Dispone, igualmente, la retribución alimentaria que tiene que recibir el personal del Hospital: las seis mujeres –“honestas, de buena vida y fama que no sean casadas para que mejor puedan servir”– encargadas de cuidar a los enfermos cobrarían “una libra de baca y libra y media de pan cocido y medio acumbre de vino”, el veedor “una libra de carnero y dos libras de pan y medio acumbre de vino” y los despenseros “una libra de baca, dos libras de pan” y la correspondiente porción de vino, todo ello diario y sin perjuicio de los maravedíes que cobraban como salario anual.

¿Por qué tanto interés por el hambre por parte del obispo de los Cobos? Aunque se le ve delgado en los retratos que de él se conservan, dudamos mucho que el obispo hubiera tenido nunca el estómago vacío, salvo que cumpliese con los duros preceptos de la época para el ayuno de Viernes Santo. Pero estamos seguros de que el obispo, como todos los grandes y poderosos hombres de la época, había visto a la gente morir de hambre, en las calles, en los sembrados, en los caminos. La España rutilante de los primeros Austrias es la España del Lazarillo, que es la España no de la picaresca, sino del hambre. Y allí está el obispo cediendo sus bienes –juros en La Iruela, censos en Quesada, casas y viñedos y huertos de granados e higueras en Úbeda– a la obra pía que funda para calmar el hambre del siglo, el dolor del cuerpo, la agonía del alma. Todo lo cede el obispo a su Hospital: en sus últimas voluntades –de 2 de julio de 1565– le deja en herencia hasta la lujosa cama que tenía en la zona palaciega de Santiago: “una cama de campo de damasco azul, y quatro sobreventanas de tafetán dobles azul y amarillo”, que tiene que quedarse en el Hospital para que en ella, a modo de Monumento, se encierre el Santísimo Sacramento el día de Jueves Santo.

“Vestido de Pontifical”.– Quiere el obispo que lo entierren en la capilla del Hospital una vez se acaben sus obras –reposó mientras su cadáver en su capilla del monasterio de La Merced–, pero cumplido el traslado de su cuerpo, no se cumplió su orden de hacerle un sepulcro “de mármol blanco muy bien labrado”, sobre el que debía situarse su efigie, vestido de Pontifical. Dispuso también la celebración de una magna procesión, todos los años, el día de Santiago. No sabemos si, igualmente, se incumplió esta disposición de un hombre quizá atormentado, que por no haber paliado en vida el dolor de los pobres quiso dejar remedio para cuando él muriese. Sabemos, sí, que sus restos siguen descansando en la capilla de su Hospital, perdidos entre los armazones que han arruinado la visión de tan original planta, olvidados. Sabemos, sí, que durante siglos acogió el Hospital las agonías de los ubetenses, los llantos nuevos de los recién nacidos, las oraciones dejadas en su capilla en noches de operación grave, la mirada suplicante a la Virgen de Guadalupe cuando en el Hospital paraba dos veces cada año, en recuerdo de aquella visita de 1681 en que en compañía de Jesús Nazareno dio por milagrosamente finalizada la epidemia de peste.

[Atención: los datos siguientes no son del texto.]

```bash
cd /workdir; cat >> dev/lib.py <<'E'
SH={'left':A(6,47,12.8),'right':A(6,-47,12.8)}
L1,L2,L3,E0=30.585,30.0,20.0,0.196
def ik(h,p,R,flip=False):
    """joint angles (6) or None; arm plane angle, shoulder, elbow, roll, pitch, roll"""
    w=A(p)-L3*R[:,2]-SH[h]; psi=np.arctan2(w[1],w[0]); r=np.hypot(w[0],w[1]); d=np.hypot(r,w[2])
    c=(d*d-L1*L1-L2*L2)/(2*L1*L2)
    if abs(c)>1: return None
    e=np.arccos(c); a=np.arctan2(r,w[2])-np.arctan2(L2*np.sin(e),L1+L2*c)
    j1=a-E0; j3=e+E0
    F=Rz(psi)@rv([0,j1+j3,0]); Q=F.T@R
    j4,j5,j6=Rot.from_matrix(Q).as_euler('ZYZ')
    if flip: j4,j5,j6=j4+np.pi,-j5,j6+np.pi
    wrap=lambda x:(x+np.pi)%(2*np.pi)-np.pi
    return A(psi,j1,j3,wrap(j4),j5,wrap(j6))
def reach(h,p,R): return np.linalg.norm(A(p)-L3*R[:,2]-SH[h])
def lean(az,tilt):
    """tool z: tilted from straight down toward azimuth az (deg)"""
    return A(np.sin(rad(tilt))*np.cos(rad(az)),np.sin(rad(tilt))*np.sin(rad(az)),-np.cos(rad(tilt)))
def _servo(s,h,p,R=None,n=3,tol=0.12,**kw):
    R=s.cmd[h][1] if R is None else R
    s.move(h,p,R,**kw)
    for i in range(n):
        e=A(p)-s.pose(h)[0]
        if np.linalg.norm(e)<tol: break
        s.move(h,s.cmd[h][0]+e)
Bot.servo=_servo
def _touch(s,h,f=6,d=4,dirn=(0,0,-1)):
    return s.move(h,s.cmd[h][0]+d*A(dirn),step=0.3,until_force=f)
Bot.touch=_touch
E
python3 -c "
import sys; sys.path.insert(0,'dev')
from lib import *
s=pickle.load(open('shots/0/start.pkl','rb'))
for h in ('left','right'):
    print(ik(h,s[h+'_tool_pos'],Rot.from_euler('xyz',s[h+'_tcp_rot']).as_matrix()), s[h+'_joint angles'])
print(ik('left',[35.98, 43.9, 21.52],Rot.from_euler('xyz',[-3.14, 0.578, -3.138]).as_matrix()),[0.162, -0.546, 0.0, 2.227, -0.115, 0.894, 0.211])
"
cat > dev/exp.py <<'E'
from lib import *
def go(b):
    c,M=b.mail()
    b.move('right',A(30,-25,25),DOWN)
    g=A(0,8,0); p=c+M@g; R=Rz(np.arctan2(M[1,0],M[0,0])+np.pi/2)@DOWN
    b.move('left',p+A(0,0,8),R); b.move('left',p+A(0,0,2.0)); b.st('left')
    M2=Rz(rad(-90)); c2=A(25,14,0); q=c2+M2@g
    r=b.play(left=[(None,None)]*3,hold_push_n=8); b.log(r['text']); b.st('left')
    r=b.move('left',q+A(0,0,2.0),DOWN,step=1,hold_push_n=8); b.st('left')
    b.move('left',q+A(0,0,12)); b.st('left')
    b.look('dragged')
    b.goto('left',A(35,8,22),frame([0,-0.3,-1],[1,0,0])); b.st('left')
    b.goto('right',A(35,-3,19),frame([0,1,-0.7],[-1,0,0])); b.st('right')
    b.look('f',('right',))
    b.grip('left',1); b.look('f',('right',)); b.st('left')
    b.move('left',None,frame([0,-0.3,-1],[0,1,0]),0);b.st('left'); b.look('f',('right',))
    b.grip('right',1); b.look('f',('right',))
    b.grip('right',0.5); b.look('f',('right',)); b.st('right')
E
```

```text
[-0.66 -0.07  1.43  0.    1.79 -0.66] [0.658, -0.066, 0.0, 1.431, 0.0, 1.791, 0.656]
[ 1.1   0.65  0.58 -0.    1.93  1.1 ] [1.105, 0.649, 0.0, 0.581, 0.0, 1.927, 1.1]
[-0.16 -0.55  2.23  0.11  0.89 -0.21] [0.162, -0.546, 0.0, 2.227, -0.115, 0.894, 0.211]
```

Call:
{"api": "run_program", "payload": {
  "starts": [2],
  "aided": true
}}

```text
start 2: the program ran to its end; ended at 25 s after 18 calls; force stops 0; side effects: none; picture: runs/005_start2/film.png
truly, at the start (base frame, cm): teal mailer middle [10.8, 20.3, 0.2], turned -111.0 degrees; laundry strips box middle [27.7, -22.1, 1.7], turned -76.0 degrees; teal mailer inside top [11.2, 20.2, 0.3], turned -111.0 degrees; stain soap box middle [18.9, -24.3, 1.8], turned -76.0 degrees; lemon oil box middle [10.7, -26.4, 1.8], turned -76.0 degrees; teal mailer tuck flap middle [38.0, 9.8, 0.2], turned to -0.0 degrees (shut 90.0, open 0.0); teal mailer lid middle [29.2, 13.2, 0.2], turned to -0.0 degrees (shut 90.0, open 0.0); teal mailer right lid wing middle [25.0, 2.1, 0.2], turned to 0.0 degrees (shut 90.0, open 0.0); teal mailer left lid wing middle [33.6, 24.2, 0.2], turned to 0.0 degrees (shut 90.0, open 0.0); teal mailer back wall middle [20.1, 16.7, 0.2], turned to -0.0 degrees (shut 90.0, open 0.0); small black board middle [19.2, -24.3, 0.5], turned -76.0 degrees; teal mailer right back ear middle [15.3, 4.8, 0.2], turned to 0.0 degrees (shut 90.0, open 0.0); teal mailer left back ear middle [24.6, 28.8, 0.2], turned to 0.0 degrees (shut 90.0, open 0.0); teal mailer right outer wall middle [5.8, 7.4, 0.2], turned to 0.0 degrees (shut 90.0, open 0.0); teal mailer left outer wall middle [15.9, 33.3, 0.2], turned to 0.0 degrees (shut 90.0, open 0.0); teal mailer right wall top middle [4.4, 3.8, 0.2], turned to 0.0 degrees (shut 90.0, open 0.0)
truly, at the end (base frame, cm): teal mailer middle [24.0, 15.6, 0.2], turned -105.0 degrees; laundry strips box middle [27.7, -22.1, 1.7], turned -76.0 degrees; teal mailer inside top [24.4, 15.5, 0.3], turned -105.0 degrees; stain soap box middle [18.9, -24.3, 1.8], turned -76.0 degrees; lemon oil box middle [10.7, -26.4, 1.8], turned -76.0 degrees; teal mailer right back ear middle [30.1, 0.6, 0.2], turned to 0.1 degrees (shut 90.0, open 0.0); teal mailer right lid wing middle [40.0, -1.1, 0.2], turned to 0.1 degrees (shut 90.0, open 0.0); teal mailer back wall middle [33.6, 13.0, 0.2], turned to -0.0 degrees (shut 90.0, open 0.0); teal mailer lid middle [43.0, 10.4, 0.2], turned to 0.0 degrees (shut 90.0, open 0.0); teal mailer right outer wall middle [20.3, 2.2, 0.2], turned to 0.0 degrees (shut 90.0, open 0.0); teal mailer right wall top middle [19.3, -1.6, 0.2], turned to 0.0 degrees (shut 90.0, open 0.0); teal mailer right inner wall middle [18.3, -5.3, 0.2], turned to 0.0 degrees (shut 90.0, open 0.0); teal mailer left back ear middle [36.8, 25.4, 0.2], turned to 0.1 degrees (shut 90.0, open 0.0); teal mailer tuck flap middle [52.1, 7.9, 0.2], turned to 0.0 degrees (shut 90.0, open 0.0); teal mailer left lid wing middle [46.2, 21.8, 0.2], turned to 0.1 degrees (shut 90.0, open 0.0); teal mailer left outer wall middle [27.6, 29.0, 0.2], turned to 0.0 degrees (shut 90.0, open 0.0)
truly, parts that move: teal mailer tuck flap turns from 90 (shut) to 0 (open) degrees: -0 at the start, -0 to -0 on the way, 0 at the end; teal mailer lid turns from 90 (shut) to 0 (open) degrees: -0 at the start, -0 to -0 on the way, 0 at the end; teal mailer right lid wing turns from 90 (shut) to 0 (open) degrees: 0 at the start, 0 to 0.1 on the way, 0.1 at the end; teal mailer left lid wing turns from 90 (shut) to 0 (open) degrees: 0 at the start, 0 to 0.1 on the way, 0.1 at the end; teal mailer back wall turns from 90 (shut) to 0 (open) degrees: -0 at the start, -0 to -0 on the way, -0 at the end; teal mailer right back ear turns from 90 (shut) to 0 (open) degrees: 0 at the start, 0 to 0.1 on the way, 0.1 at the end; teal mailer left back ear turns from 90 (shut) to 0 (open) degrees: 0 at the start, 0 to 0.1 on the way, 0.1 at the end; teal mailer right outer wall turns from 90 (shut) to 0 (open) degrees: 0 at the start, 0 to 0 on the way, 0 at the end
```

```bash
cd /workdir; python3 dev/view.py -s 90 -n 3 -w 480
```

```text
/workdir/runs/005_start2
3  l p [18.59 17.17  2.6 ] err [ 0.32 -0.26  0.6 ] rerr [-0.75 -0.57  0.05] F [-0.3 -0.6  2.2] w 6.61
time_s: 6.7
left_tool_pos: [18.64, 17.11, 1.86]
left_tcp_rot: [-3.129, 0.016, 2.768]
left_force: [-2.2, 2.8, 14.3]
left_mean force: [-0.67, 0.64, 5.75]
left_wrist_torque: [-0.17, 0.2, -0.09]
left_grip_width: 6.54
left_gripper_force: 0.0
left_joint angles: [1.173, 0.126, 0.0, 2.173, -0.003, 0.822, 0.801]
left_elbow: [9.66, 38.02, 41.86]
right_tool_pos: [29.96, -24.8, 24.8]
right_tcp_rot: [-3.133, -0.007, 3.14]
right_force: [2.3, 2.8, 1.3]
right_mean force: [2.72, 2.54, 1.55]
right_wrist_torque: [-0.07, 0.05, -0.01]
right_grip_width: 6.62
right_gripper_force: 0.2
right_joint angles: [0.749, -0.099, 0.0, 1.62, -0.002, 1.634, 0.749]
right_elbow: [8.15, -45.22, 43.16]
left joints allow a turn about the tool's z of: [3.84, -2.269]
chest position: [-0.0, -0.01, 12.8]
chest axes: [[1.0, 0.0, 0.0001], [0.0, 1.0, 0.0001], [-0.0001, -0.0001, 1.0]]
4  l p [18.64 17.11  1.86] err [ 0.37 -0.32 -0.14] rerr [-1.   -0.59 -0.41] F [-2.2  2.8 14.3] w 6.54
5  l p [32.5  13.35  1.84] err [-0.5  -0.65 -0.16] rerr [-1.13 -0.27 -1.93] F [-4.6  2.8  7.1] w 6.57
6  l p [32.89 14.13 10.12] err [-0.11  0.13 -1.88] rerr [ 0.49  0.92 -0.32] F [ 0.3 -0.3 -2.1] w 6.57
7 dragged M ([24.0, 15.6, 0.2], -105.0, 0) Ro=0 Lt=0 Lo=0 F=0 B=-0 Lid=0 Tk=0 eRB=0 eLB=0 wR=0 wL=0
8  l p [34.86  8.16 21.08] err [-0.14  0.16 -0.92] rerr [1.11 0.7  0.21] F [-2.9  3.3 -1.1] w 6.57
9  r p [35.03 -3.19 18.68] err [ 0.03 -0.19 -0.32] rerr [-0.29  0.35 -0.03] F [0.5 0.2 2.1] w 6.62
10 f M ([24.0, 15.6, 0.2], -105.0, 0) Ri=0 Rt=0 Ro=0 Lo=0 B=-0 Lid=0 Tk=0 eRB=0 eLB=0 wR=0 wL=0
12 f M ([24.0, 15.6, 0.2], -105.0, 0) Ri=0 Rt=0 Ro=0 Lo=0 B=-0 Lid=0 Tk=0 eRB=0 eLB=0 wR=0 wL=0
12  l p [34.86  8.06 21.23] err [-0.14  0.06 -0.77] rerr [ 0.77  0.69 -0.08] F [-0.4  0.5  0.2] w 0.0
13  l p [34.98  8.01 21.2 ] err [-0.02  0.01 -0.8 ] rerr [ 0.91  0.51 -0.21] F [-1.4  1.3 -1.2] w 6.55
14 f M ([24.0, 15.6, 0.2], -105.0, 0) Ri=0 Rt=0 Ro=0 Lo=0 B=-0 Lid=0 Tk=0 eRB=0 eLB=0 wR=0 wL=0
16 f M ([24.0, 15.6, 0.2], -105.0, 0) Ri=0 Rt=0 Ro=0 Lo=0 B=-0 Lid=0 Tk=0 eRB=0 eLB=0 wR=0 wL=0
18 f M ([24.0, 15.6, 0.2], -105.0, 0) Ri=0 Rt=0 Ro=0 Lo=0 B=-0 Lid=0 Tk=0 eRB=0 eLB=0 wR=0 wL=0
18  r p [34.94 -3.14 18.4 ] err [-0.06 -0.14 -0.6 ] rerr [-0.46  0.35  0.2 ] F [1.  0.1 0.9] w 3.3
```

Sabemos, por último, que alza el Hospital de Santiago su prestancia de catedral, su corazón inmenso de piedras y mármoles. Y no deberían la fanfarria social y los espectáculos que en su recinto se suceden hacernos olvidar ese temblor de siglos: porque atravesar su puerta –siempre que se atraviesa una puerta se entra en otro mundo– es atravesar mucha historia de Úbeda, y aún resuenan los silencios de treinta generaciones en sus corredores, en sus galerías luminosas, en su capilla blanca. Basta disponer el alma para poder escucharlos.